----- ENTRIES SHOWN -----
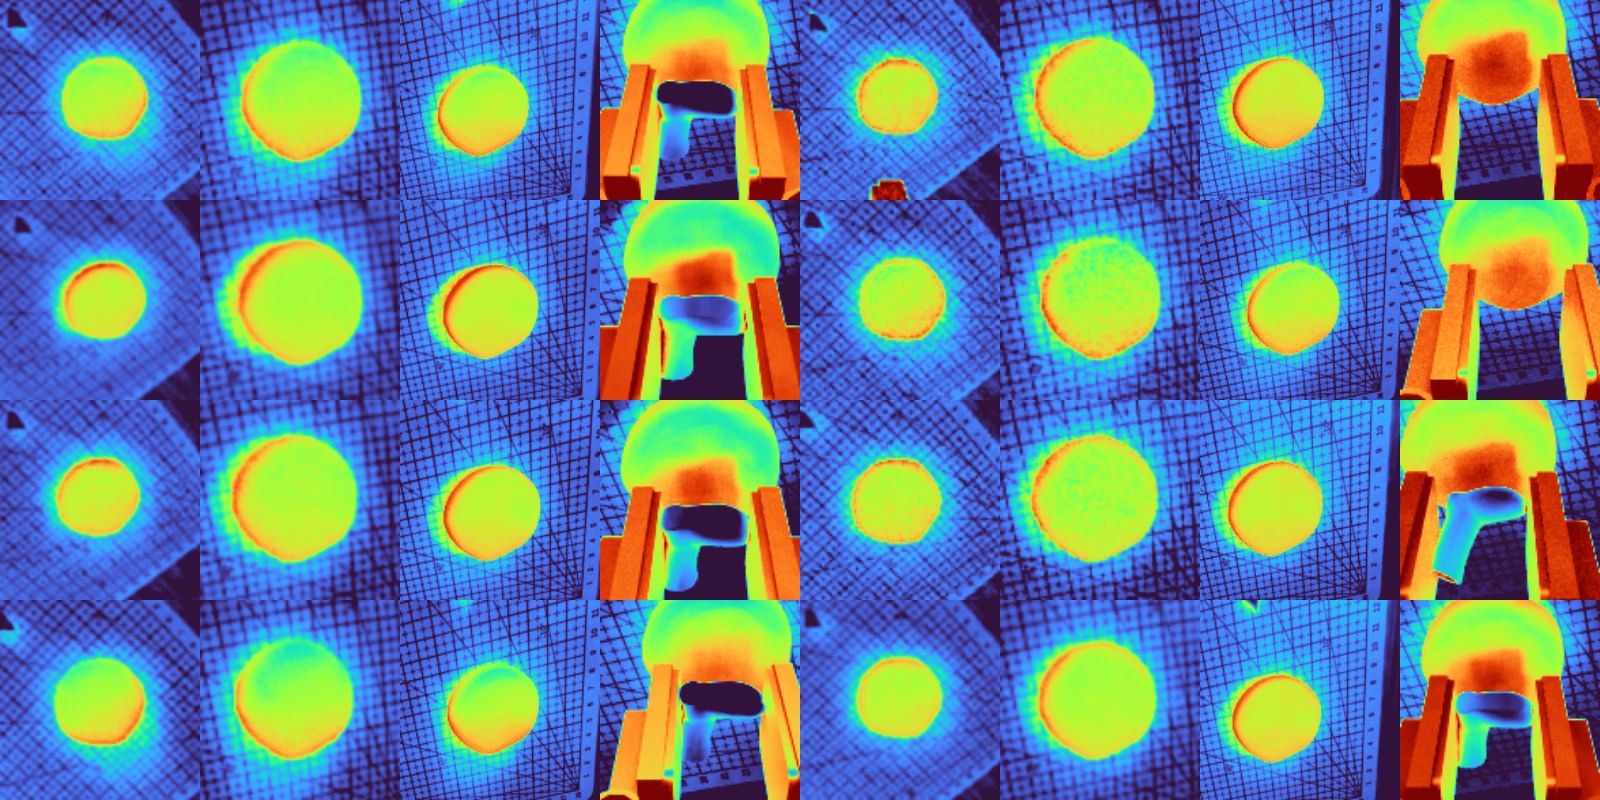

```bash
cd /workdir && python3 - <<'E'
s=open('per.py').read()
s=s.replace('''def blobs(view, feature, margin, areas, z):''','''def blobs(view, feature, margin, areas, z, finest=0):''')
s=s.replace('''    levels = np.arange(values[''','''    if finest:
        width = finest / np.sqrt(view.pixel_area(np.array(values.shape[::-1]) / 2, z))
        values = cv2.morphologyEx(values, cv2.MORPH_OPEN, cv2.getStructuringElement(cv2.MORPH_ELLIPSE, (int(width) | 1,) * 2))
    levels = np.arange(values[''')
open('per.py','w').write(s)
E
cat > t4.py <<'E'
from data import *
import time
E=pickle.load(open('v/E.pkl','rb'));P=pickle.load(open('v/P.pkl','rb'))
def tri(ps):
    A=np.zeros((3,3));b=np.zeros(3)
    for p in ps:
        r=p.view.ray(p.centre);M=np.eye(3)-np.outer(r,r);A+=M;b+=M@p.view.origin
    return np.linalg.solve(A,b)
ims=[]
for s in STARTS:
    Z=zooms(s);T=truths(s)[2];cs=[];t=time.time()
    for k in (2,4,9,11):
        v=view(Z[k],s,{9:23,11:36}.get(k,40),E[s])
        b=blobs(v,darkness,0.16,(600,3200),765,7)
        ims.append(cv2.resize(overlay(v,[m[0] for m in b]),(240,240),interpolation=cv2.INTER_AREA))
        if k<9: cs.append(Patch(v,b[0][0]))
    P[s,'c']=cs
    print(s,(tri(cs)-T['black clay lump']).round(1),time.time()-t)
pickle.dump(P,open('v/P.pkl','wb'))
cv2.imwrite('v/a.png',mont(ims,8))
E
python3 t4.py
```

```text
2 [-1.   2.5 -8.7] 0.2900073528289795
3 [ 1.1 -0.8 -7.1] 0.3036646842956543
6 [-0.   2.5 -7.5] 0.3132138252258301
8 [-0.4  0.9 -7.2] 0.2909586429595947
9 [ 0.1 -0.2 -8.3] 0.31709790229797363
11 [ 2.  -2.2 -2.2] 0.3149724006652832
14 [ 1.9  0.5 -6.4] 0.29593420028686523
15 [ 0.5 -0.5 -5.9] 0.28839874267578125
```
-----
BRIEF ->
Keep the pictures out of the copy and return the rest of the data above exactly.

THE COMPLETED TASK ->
```bash
cd /workdir && python3 - <<'E'
s=open('per.py').read()
s=s.replace('''def blobs(view, feature, margin, areas, z):''','''def blobs(view, feature, margin, areas, z, finest=0):''')
s=s.replace('''    levels = np.arange(values[''','''    if finest:
        width = finest / np.sqrt(view.pixel_area(np.array(values.shape[::-1]) / 2, z))
        values = cv2.morphologyEx(values, cv2.MORPH_OPEN, cv2.getStructuringElement(cv2.MORPH_ELLIPSE, (int(width) | 1,) * 2))
    levels = np.arange(values[''')
open('per.py','w').write(s)
E
cat > t4.py <<'E'
from data import *
import time
E=pickle.load(open('v/E.pkl','rb'));P=pickle.load(open('v/P.pkl','rb'))
def tri(ps):
    A=np.zeros((3,3));b=np.zeros(3)
    for p in ps:
        r=p.view.ray(p.centre);M=np.eye(3)-np.outer(r,r);A+=M;b+=M@p.view.origin
    return np.linalg.solve(A,b)
ims=[]
for s in STARTS:
    Z=zooms(s);T=truths(s)[2];cs=[];t=time.time()
    for k in (2,4,9,11):
        v=view(Z[k],s,{9:23,11:36}.get(k,40),E[s])
        b=blobs(v,darkness,0.16,(600,3200),765,7)
        ims.append(cv2.resize(overlay(v,[m[0] for m in b]),(240,240),interpolation=cv2.INTER_AREA))
        if k<9: cs.append(Patch(v,b[0][0]))
    P[s,'c']=cs
    print(s,(tri(cs)-T['black clay lump']).round(1),time.time()-t)
pickle.dump(P,open('v/P.pkl','wb'))
cv2.imwrite('v/a.png',mont(ims,8))
E
python3 t4.py
```

```text
2 [-1.   2.5 -8.7] 0.2900073528289795
3 [ 1.1 -0.8 -7.1] 0.3036646842956543
6 [-0.   2.5 -7.5] 0.3132138252258301
8 [-0.4  0.9 -7.2] 0.2909586429595947
9 [ 0.1 -0.2 -8.3] 0.31709790229797363
11 [ 2.  -2.2 -2.2] 0.3149724006652832
14 [ 1.9  0.5 -6.4] 0.29593420028686523
15 [ 0.5 -0.5 -5.9] 0.28839874267578125
```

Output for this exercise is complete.